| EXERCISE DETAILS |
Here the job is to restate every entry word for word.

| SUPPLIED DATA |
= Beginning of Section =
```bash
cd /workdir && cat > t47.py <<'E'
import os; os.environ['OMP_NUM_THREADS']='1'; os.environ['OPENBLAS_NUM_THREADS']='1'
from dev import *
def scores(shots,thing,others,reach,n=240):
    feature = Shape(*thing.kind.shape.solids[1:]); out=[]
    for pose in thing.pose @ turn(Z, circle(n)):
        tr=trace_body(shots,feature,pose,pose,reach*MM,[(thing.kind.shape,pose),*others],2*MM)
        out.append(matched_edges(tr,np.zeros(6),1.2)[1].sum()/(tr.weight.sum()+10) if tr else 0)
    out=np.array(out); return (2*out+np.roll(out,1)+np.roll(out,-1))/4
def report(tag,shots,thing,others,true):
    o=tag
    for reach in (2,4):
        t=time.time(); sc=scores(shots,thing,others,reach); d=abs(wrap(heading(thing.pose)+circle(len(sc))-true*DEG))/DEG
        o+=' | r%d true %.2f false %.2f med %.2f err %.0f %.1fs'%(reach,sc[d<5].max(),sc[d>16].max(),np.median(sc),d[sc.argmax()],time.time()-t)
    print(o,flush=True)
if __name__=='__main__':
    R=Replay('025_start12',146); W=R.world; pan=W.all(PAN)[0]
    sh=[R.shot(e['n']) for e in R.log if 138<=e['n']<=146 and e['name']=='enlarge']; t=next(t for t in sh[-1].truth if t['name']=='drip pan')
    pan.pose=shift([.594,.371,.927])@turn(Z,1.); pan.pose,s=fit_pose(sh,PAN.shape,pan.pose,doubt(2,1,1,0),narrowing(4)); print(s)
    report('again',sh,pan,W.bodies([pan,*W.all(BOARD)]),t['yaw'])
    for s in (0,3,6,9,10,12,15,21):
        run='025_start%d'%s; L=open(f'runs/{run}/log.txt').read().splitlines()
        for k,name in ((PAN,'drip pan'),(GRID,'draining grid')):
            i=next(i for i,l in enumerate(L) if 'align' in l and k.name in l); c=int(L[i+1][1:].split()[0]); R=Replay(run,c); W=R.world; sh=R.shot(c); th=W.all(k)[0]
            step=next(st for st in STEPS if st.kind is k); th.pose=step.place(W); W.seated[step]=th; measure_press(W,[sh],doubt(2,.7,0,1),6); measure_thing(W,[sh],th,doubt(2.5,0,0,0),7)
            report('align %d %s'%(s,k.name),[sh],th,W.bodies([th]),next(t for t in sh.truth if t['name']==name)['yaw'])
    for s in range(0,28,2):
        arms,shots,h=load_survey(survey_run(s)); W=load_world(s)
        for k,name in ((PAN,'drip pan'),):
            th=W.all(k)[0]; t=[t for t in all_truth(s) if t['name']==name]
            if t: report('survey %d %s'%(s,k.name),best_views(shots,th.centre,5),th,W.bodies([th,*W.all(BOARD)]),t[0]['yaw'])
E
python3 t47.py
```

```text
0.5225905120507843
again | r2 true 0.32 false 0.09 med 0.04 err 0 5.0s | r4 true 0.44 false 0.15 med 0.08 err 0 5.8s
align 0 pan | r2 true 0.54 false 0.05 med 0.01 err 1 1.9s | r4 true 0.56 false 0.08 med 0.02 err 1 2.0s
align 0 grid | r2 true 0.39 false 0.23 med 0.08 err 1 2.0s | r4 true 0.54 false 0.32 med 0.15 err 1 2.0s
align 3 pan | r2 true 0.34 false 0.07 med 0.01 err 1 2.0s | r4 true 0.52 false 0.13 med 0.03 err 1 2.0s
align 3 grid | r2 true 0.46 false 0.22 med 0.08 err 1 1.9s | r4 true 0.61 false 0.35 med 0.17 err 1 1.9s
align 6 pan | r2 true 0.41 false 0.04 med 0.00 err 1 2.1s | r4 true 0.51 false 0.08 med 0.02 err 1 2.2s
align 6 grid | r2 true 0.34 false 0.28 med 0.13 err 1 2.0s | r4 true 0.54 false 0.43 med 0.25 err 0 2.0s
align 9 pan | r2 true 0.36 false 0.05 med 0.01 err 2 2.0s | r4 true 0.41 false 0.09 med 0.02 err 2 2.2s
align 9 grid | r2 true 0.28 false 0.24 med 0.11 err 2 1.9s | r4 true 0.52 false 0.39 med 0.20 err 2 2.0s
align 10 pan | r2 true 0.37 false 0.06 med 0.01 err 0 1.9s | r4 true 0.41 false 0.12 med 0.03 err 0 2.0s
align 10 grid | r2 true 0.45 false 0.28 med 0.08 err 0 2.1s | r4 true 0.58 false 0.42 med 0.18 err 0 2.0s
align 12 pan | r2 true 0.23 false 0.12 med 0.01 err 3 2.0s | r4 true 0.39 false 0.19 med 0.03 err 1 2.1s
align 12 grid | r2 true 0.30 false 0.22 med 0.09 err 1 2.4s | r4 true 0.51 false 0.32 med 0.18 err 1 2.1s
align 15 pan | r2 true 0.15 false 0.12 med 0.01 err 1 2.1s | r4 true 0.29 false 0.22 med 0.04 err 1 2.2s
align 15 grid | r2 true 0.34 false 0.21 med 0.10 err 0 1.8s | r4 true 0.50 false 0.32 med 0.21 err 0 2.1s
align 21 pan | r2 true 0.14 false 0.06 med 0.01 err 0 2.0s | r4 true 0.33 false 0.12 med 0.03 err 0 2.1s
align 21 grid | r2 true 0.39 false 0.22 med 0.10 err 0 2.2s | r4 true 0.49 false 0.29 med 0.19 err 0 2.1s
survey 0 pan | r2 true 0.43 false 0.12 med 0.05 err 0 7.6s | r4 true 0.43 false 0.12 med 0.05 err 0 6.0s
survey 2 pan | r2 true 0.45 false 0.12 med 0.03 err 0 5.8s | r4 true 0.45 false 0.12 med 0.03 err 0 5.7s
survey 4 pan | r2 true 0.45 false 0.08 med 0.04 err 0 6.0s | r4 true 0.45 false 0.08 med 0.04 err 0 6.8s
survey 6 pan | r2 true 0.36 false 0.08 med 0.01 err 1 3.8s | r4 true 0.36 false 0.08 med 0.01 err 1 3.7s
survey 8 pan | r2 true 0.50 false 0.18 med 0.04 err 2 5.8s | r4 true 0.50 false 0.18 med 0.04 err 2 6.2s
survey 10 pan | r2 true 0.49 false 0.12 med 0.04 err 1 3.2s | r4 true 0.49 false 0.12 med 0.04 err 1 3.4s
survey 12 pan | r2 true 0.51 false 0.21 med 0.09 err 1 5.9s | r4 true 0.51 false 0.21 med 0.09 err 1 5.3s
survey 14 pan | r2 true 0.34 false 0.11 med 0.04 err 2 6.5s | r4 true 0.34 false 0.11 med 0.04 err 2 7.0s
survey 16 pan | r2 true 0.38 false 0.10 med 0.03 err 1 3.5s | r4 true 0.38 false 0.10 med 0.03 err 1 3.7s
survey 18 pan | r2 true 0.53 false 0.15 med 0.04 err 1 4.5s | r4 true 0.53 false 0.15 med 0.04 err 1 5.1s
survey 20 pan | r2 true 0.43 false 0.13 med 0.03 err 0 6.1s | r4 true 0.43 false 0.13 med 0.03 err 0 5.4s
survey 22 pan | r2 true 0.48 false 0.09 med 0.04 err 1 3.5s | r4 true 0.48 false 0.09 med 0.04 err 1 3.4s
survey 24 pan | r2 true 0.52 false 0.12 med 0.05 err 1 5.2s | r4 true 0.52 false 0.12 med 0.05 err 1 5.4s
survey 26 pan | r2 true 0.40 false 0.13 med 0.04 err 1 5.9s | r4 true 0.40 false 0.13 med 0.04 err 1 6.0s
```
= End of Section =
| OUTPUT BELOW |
```bash
cd /workdir && cat > t47.py <<'E'
import os; os.environ['OMP_NUM_THREADS']='1'; os.environ['OPENBLAS_NUM_THREADS']='1'
from dev import *
def scores(shots,thing,others,reach,n=240):
    feature = Shape(*thing.kind.shape.solids[1:]); out=[]
    for pose in thing.pose @ turn(Z, circle(n)):
        tr=trace_body(shots,feature,pose,pose,reach*MM,[(thing.kind.shape,pose),*others],2*MM)
        out.append(matched_edges(tr,np.zeros(6),1.2)[1].sum()/(tr.weight.sum()+10) if tr else 0)
    out=np.array(out); return (2*out+np.roll(out,1)+np.roll(out,-1))/4
def report(tag,shots,thing,others,true):
    o=tag
    for reach in (2,4):
        t=time.time(); sc=scores(shots,thing,others,reach); d=abs(wrap(heading(thing.pose)+circle(len(sc))-true*DEG))/DEG
        o+=' | r%d true %.2f false %.2f med %.2f err %.0f %.1fs'%(reach,sc[d<5].max(),sc[d>16].max(),np.median(sc),d[sc.argmax()],time.time()-t)
    print(o,flush=True)
if __name__=='__main__':
    R=Replay('025_start12',146); W=R.world; pan=W.all(PAN)[0]
    sh=[R.shot(e['n']) for e in R.log if 138<=e['n']<=146 and e['name']=='enlarge']; t=next(t for t in sh[-1].truth if t['name']=='drip pan')
    pan.pose=shift([.594,.371,.927])@turn(Z,1.); pan.pose,s=fit_pose(sh,PAN.shape,pan.pose,doubt(2,1,1,0),narrowing(4)); print(s)
    report('again',sh,pan,W.bodies([pan,*W.all(BOARD)]),t['yaw'])
    for s in (0,3,6,9,10,12,15,21):
        run='025_start%d'%s; L=open(f'runs/{run}/log.txt').read().splitlines()
        for k,name in ((PAN,'drip pan'),(GRID,'draining grid')):
            i=next(i for i,l in enumerate(L) if 'align' in l and k.name in l); c=int(L[i+1][1:].split()[0]); R=Replay(run,c); W=R.world; sh=R.shot(c); th=W.all(k)[0]
            step=next(st for st in STEPS if st.kind is k); th.pose=step.place(W); W.seated[step]=th; measure_press(W,[sh],doubt(2,.7,0,1),6); measure_thing(W,[sh],th,doubt(2.5,0,0,0),7)
            report('align %d %s'%(s,k.name),[sh],th,W.bodies([th]),next(t for t in sh.truth if t['name']==name)['yaw'])
    for s in range(0,28,2):
        arms,shots,h=load_survey(survey_run(s)); W=load_world(s)
        for k,name in ((PAN,'drip pan'),):
            th=W.all(k)[0]; t=[t for t in all_truth(s) if t['name']==name]
            if t: report('survey %d %s'%(s,k.name),best_views(shots,th.centre,5),th,W.bodies([th,*W.all(BOARD)]),t[0]['yaw'])
E
python3 t47.py
```

```text
0.5225905120507843
again | r2 true 0.32 false 0.09 med 0.04 err 0 5.0s | r4 true 0.44 false 0.15 med 0.08 err 0 5.8s
align 0 pan | r2 true 0.54 false 0.05 med 0.01 err 1 1.9s | r4 true 0.56 false 0.08 med 0.02 err 1 2.0s
align 0 grid | r2 true 0.39 false 0.23 med 0.08 err 1 2.0s | r4 true 0.54 false 0.32 med 0.15 err 1 2.0s
align 3 pan | r2 true 0.34 false 0.07 med 0.01 err 1 2.0s | r4 true 0.52 false 0.13 med 0.03 err 1 2.0s
align 3 grid | r2 true 0.46 false 0.22 med 0.08 err 1 1.9s | r4 true 0.61 false 0.35 med 0.17 err 1 1.9s
align 6 pan | r2 true 0.41 false 0.04 med 0.00 err 1 2.1s | r4 true 0.51 false 0.08 med 0.02 err 1 2.2s
align 6 grid | r2 true 0.34 false 0.28 med 0.13 err 1 2.0s | r4 true 0.54 false 0.43 med 0.25 err 0 2.0s
align 9 pan | r2 true 0.36 false 0.05 med 0.01 err 2 2.0s | r4 true 0.41 false 0.09 med 0.02 err 2 2.2s
align 9 grid | r2 true 0.28 false 0.24 med 0.11 err 2 1.9s | r4 true 0.52 false 0.39 med 0.20 err 2 2.0s
align 10 pan | r2 true 0.37 false 0.06 med 0.01 err 0 1.9s | r4 true 0.41 false 0.12 med 0.03 err 0 2.0s
align 10 grid | r2 true 0.45 false 0.28 med 0.08 err 0 2.1s | r4 true 0.58 false 0.42 med 0.18 err 0 2.0s
align 12 pan | r2 true 0.23 false 0.12 med 0.01 err 3 2.0s | r4 true 0.39 false 0.19 med 0.03 err 1 2.1s
align 12 grid | r2 true 0.30 false 0.22 med 0.09 err 1 2.4s | r4 true 0.51 false 0.32 med 0.18 err 1 2.1s
align 15 pan | r2 true 0.15 false 0.12 med 0.01 err 1 2.1s | r4 true 0.29 false 0.22 med 0.04 err 1 2.2s
align 15 grid | r2 true 0.34 false 0.21 med 0.10 err 0 1.8s | r4 true 0.50 false 0.32 med 0.21 err 0 2.1s
align 21 pan | r2 true 0.14 false 0.06 med 0.01 err 0 2.0s | r4 true 0.33 false 0.12 med 0.03 err 0 2.1s
align 21 grid | r2 true 0.39 false 0.22 med 0.10 err 0 2.2s | r4 true 0.49 false 0.29 med 0.19 err 0 2.1s
survey 0 pan | r2 true 0.43 false 0.12 med 0.05 err 0 7.6s | r4 true 0.43 false 0.12 med 0.05 err 0 6.0s
survey 2 pan | r2 true 0.45 false 0.12 med 0.03 err 0 5.8s | r4 true 0.45 false 0.12 med 0.03 err 0 5.7s
survey 4 pan | r2 true 0.45 false 0.08 med 0.04 err 0 6.0s | r4 true 0.45 false 0.08 med 0.04 err 0 6.8s
survey 6 pan | r2 true 0.36 false 0.08 med 0.01 err 1 3.8s | r4 true 0.36 false 0.08 med 0.01 err 1 3.7s
survey 8 pan | r2 true 0.50 false 0.18 med 0.04 err 2 5.8s | r4 true 0.50 false 0.18 med 0.04 err 2 6.2s
survey 10 pan | r2 true 0.49 false 0.12 med 0.04 err 1 3.2s | r4 true 0.49 false 0.12 med 0.04 err 1 3.4s
survey 12 pan | r2 true 0.51 false 0.21 med 0.09 err 1 5.9s | r4 true 0.51 false 0.21 med 0.09 err 1 5.3s
survey 14 pan | r2 true 0.34 false 0.11 med 0.04 err 2 6.5s | r4 true 0.34 false 0.11 med 0.04 err 2 7.0s
survey 16 pan | r2 true 0.38 false 0.10 med 0.03 err 1 3.5s | r4 true 0.38 false 0.10 med 0.03 err 1 3.7s
survey 18 pan | r2 true 0.53 false 0.15 med 0.04 err 1 4.5s | r4 true 0.53 false 0.15 med 0.04 err 1 5.1s
survey 20 pan | r2 true 0.43 false 0.13 med 0.03 err 0 6.1s | r4 true 0.43 false 0.13 med 0.03 err 0 5.4s
survey 22 pan | r2 true 0.48 false 0.09 med 0.04 err 1 3.5s | r4 true 0.48 false 0.09 med 0.04 err 1 3.4s
survey 24 pan | r2 true 0.52 false 0.12 med 0.05 err 1 5.2s | r4 true 0.52 false 0.12 med 0.05 err 1 5.4s
survey 26 pan | r2 true 0.40 false 0.13 med 0.04 err 1 5.9s | r4 true 0.40 false 0.13 med 0.04 err 1 6.0s
```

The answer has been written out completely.